The third presenter, Fabian Zhilla, turned to the nexus between organised crime and undocumented migration, and particularly the issue of cannabis farms. There is much concern, especially with the involvement of young men, some of whom are recruited directly in Albania, while others are recruited in the UK after encountering bureaucratic barriers and failing public services. Even those who arrive on legitimate visas can be recruited by organised crime networks, as the money and benefits to be gained from their participation in the business come at a very low effective cost.

With regard to cannabis, Albania is considered an important origin country for cannabis growing in Europe. Although much of the country’s out-door cannabis farms were eradicated by 2016, the know-how was exported to countries of the Benelux, as well as Spain and the UK. Through contact with other crime networks, Albanian crime groups abroad have broken into indoor cannabis farming, in which they have been somewhat successful.

There are multiple problems related to organised crime around the sale of cannabis. Firstly, youth participation in the trade disrupts the social fabric of immigrant groups, exposing them to criminal activities. Secondly, considering that indoor cannabis growth operates more as a network rather than a criminal organisation-based structure, this has made it easier for young men to rapidly become independent and own their own cannabis farms. Thirdly, the recruitment process for young men engaged in the cannabis trade in the UK is mainly led by young men themselves, making this system very effective.

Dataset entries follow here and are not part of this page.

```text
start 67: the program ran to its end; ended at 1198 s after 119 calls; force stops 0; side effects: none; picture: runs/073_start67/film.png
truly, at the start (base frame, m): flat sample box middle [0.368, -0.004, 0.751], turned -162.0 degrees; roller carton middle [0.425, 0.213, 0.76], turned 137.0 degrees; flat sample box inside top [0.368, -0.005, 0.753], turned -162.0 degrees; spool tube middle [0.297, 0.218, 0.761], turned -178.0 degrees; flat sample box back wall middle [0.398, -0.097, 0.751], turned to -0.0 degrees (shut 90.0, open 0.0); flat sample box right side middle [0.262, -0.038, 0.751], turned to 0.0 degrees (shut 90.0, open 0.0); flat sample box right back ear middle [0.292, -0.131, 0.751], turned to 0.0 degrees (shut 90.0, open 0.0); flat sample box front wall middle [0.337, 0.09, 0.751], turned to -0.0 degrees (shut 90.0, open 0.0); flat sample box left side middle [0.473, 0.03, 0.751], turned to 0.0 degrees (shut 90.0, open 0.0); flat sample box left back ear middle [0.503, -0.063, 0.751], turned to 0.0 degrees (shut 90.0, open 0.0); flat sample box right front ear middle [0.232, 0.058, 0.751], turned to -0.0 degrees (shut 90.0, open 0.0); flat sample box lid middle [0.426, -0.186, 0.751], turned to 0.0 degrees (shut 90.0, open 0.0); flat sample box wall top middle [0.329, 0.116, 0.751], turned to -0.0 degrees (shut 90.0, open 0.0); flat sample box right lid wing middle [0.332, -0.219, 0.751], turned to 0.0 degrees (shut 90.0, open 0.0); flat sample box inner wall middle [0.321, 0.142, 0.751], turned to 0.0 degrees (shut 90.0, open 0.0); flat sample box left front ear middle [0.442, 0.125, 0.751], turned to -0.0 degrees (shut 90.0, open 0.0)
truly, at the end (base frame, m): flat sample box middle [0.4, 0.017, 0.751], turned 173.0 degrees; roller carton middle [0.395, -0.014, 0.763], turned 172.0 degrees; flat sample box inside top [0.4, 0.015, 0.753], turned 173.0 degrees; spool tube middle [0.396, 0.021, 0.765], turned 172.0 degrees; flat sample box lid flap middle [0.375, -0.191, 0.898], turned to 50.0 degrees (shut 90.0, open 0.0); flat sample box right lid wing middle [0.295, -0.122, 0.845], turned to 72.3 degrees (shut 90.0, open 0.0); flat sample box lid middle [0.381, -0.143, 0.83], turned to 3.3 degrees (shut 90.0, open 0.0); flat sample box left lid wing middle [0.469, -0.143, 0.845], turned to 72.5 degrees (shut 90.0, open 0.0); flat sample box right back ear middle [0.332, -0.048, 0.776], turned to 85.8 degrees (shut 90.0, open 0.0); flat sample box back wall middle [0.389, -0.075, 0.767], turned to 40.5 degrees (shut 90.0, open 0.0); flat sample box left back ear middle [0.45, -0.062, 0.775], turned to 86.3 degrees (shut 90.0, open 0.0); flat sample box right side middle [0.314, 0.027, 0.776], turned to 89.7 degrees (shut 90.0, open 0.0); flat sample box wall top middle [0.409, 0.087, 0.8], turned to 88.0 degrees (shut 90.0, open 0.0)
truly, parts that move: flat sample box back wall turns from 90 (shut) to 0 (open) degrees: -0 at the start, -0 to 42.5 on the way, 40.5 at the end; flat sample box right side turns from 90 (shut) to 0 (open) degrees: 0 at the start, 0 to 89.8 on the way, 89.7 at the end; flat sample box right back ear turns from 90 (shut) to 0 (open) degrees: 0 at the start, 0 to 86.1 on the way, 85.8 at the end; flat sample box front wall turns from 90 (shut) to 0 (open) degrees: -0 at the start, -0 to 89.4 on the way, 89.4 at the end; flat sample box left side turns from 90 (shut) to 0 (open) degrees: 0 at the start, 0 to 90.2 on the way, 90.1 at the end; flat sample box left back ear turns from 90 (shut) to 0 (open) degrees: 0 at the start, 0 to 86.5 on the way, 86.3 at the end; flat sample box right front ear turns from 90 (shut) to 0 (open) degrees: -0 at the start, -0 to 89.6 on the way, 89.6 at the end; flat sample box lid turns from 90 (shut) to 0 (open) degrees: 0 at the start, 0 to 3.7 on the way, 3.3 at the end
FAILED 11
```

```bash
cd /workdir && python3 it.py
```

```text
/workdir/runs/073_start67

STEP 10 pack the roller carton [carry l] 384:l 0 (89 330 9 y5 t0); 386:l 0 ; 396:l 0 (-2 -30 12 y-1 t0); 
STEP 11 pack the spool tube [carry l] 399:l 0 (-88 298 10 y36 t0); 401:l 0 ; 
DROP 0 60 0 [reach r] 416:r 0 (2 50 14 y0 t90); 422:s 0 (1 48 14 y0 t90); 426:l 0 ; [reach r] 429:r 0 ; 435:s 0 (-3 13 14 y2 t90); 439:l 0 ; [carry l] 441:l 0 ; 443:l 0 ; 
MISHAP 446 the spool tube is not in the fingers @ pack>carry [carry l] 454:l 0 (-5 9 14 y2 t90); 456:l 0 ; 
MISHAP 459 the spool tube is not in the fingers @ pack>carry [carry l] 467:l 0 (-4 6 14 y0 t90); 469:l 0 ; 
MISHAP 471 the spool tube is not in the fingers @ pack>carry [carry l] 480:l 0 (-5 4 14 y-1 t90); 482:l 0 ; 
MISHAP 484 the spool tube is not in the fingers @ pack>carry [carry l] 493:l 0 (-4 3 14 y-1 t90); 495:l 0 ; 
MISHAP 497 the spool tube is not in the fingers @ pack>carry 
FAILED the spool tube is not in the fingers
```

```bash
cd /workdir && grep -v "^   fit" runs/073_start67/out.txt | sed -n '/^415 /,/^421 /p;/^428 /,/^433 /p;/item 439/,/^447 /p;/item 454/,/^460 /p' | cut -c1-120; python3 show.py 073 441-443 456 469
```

In the Q&A, the panellists responded to questions on a number of topics. Hoxhaj discussed some of the problems leading to migration from Albania, for example the fact that local governments do not participate much in addressing local issues and poverty, nor do they engage with the central government to launch joint initiatives to address the issues at local level that contribute to the rise in migration. He also discussed some of the UK’s responses. On the one hand, the UK has given the green light to spending more money on the regions from which many Albanians emigrate to the UK. On the other hand, UK politicians have securitised the issue, which has led to a de-emphasis on reintegrating returned migrants and thus prevent them from becoming part of international crime networks.

Walsh answered some questions on the practical aspects of processing asylum-seekers. Crucially, there is no safe and legal route to come to the UK for the specific purpose of claiming asylum; however, one has to be in the UK in order to claim asylum. Migrants on boats are typically apprehended in British waters, after which they are held at facilities (and increasingly detention centres) for two days while their claims are being processed. After the initial information is collected, they are transferred to dispersal accommodation, where they usually stay for around two years; in practice, 35% wait longer than 3 years for an initial asylum decision. This process, Walsh argued, has negative impacts upon integration. Asylum-seekers are not allowed to work while their claims are being processed, which may lead some to seek employment illegally. Furthermore, despite the length of this process, 90% of people whose claims are denied are not returned.

Zhilla answered some more concrete questions on the cannabis trade. The market in the UK is £2 billion, which makes this market very attractive. Social media plays a particularly important role in recruiting Albanian young men to this illegal trade. He also discussed the inconsistency of the UK visa regime and the complexity of its various rules. These factors, he argued, convince people that it is simply easier to immigrate illegally.